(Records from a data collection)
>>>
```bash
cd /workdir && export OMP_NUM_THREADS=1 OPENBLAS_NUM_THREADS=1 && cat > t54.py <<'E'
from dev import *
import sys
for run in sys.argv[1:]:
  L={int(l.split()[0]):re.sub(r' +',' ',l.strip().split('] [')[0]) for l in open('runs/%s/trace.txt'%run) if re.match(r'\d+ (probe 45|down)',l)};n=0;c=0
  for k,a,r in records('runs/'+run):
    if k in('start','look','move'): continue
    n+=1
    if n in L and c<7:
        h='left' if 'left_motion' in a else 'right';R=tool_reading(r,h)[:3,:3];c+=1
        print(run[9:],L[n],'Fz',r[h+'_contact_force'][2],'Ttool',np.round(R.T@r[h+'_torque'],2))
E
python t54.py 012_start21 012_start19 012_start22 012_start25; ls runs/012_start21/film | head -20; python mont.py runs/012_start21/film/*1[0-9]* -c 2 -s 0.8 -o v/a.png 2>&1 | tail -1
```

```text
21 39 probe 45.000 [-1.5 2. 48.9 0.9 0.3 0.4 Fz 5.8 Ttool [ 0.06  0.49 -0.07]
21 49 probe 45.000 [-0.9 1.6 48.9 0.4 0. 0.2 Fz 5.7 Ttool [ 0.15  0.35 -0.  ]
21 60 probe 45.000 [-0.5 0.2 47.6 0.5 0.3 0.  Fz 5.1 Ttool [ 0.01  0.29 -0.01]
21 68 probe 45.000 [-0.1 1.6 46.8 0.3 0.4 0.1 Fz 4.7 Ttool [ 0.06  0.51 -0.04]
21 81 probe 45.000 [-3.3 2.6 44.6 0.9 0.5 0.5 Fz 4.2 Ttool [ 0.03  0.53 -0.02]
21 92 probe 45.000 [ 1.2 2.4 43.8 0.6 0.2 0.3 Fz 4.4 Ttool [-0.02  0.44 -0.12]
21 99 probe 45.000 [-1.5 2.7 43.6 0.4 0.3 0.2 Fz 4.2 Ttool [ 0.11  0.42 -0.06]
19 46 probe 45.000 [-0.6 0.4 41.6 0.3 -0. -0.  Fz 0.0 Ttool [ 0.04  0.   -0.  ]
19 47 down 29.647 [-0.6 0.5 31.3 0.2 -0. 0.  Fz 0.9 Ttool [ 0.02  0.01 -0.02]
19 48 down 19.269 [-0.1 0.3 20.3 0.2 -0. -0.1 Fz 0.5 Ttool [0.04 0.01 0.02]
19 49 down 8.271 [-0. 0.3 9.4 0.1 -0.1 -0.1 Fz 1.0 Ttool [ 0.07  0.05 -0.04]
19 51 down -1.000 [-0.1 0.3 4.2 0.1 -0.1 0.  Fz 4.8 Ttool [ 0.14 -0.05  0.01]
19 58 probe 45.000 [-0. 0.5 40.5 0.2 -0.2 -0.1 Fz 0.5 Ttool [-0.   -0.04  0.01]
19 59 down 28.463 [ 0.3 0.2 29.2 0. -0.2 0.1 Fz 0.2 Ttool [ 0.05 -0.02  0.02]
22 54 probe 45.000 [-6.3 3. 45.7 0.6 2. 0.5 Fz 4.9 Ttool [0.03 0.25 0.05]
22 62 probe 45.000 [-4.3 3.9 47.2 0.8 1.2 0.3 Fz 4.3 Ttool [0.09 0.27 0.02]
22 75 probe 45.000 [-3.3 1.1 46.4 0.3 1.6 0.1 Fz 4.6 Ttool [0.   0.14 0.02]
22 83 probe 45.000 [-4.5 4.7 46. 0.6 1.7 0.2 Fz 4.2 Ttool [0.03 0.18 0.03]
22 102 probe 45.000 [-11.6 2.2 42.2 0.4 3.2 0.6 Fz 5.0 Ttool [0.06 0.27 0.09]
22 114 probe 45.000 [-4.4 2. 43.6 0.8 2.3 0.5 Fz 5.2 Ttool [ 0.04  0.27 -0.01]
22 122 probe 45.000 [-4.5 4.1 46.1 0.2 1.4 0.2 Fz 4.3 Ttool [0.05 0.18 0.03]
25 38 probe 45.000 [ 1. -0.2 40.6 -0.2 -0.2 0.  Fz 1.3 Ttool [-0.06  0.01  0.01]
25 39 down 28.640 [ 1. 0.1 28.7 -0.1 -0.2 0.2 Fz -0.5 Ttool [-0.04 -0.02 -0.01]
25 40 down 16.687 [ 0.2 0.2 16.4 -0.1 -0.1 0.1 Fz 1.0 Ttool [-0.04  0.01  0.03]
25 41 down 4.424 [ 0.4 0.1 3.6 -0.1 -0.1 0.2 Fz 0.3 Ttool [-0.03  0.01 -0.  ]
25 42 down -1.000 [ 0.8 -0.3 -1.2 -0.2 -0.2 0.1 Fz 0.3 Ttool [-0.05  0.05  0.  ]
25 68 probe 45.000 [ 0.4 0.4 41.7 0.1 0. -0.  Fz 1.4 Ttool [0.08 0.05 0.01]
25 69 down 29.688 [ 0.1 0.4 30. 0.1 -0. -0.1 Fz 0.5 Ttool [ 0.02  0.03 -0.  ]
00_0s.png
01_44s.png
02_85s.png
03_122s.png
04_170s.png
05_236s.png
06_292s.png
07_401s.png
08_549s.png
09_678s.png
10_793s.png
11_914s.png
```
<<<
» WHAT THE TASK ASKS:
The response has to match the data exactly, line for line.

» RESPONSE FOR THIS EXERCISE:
```bash
cd /workdir && export OMP_NUM_THREADS=1 OPENBLAS_NUM_THREADS=1 && cat > t54.py <<'E'
from dev import *
import sys
for run in sys.argv[1:]:
  L={int(l.split()[0]):re.sub(r' +',' ',l.strip().split('] [')[0]) for l in open('runs/%s/trace.txt'%run) if re.match(r'\d+ (probe 45|down)',l)};n=0;c=0
  for k,a,r in records('runs/'+run):
    if k in('start','look','move'): continue
    n+=1
    if n in L and c<7:
        h='left' if 'left_motion' in a else 'right';R=tool_reading(r,h)[:3,:3];c+=1
        print(run[9:],L[n],'Fz',r[h+'_contact_force'][2],'Ttool',np.round(R.T@r[h+'_torque'],2))
E
python t54.py 012_start21 012_start19 012_start22 012_start25; ls runs/012_start21/film | head -20; python mont.py runs/012_start21/film/*1[0-9]* -c 2 -s 0.8 -o v/a.png 2>&1 | tail -1
```

```text
21 39 probe 45.000 [-1.5 2. 48.9 0.9 0.3 0.4 Fz 5.8 Ttool [ 0.06  0.49 -0.07]
21 49 probe 45.000 [-0.9 1.6 48.9 0.4 0. 0.2 Fz 5.7 Ttool [ 0.15  0.35 -0.  ]
21 60 probe 45.000 [-0.5 0.2 47.6 0.5 0.3 0.  Fz 5.1 Ttool [ 0.01  0.29 -0.01]
21 68 probe 45.000 [-0.1 1.6 46.8 0.3 0.4 0.1 Fz 4.7 Ttool [ 0.06  0.51 -0.04]
21 81 probe 45.000 [-3.3 2.6 44.6 0.9 0.5 0.5 Fz 4.2 Ttool [ 0.03  0.53 -0.02]
21 92 probe 45.000 [ 1.2 2.4 43.8 0.6 0.2 0.3 Fz 4.4 Ttool [-0.02  0.44 -0.12]
21 99 probe 45.000 [-1.5 2.7 43.6 0.4 0.3 0.2 Fz 4.2 Ttool [ 0.11  0.42 -0.06]
19 46 probe 45.000 [-0.6 0.4 41.6 0.3 -0. -0.  Fz 0.0 Ttool [ 0.04  0.   -0.  ]
19 47 down 29.647 [-0.6 0.5 31.3 0.2 -0. 0.  Fz 0.9 Ttool [ 0.02  0.01 -0.02]
19 48 down 19.269 [-0.1 0.3 20.3 0.2 -0. -0.1 Fz 0.5 Ttool [0.04 0.01 0.02]
19 49 down 8.271 [-0. 0.3 9.4 0.1 -0.1 -0.1 Fz 1.0 Ttool [ 0.07  0.05 -0.04]
19 51 down -1.000 [-0.1 0.3 4.2 0.1 -0.1 0.  Fz 4.8 Ttool [ 0.14 -0.05  0.01]
19 58 probe 45.000 [-0. 0.5 40.5 0.2 -0.2 -0.1 Fz 0.5 Ttool [-0.   -0.04  0.01]
19 59 down 28.463 [ 0.3 0.2 29.2 0. -0.2 0.1 Fz 0.2 Ttool [ 0.05 -0.02  0.02]
22 54 probe 45.000 [-6.3 3. 45.7 0.6 2. 0.5 Fz 4.9 Ttool [0.03 0.25 0.05]
22 62 probe 45.000 [-4.3 3.9 47.2 0.8 1.2 0.3 Fz 4.3 Ttool [0.09 0.27 0.02]
22 75 probe 45.000 [-3.3 1.1 46.4 0.3 1.6 0.1 Fz 4.6 Ttool [0.   0.14 0.02]
22 83 probe 45.000 [-4.5 4.7 46. 0.6 1.7 0.2 Fz 4.2 Ttool [0.03 0.18 0.03]
22 102 probe 45.000 [-11.6 2.2 42.2 0.4 3.2 0.6 Fz 5.0 Ttool [0.06 0.27 0.09]
22 114 probe 45.000 [-4.4 2. 43.6 0.8 2.3 0.5 Fz 5.2 Ttool [ 0.04  0.27 -0.01]
22 122 probe 45.000 [-4.5 4.1 46.1 0.2 1.4 0.2 Fz 4.3 Ttool [0.05 0.18 0.03]
25 38 probe 45.000 [ 1. -0.2 40.6 -0.2 -0.2 0.  Fz 1.3 Ttool [-0.06  0.01  0.01]
25 39 down 28.640 [ 1. 0.1 28.7 -0.1 -0.2 0.2 Fz -0.5 Ttool [-0.04 -0.02 -0.01]
25 40 down 16.687 [ 0.2 0.2 16.4 -0.1 -0.1 0.1 Fz 1.0 Ttool [-0.04  0.01  0.03]
25 41 down 4.424 [ 0.4 0.1 3.6 -0.1 -0.1 0.2 Fz 0.3 Ttool [-0.03  0.01 -0.  ]
25 42 down -1.000 [ 0.8 -0.3 -1.2 -0.2 -0.2 0.1 Fz 0.3 Ttool [-0.05  0.05  0.  ]
25 68 probe 45.000 [ 0.4 0.4 41.7 0.1 0. -0.  Fz 1.4 Ttool [0.08 0.05 0.01]
25 69 down 29.688 [ 0.1 0.4 30. 0.1 -0. -0.1 Fz 0.5 Ttool [ 0.02  0.03 -0.  ]
00_0s.png
01_44s.png
02_85s.png
03_122s.png
04_170s.png
05_236s.png
06_292s.png
07_401s.png
08_549s.png
09_678s.png
10_793s.png
11_914s.png
```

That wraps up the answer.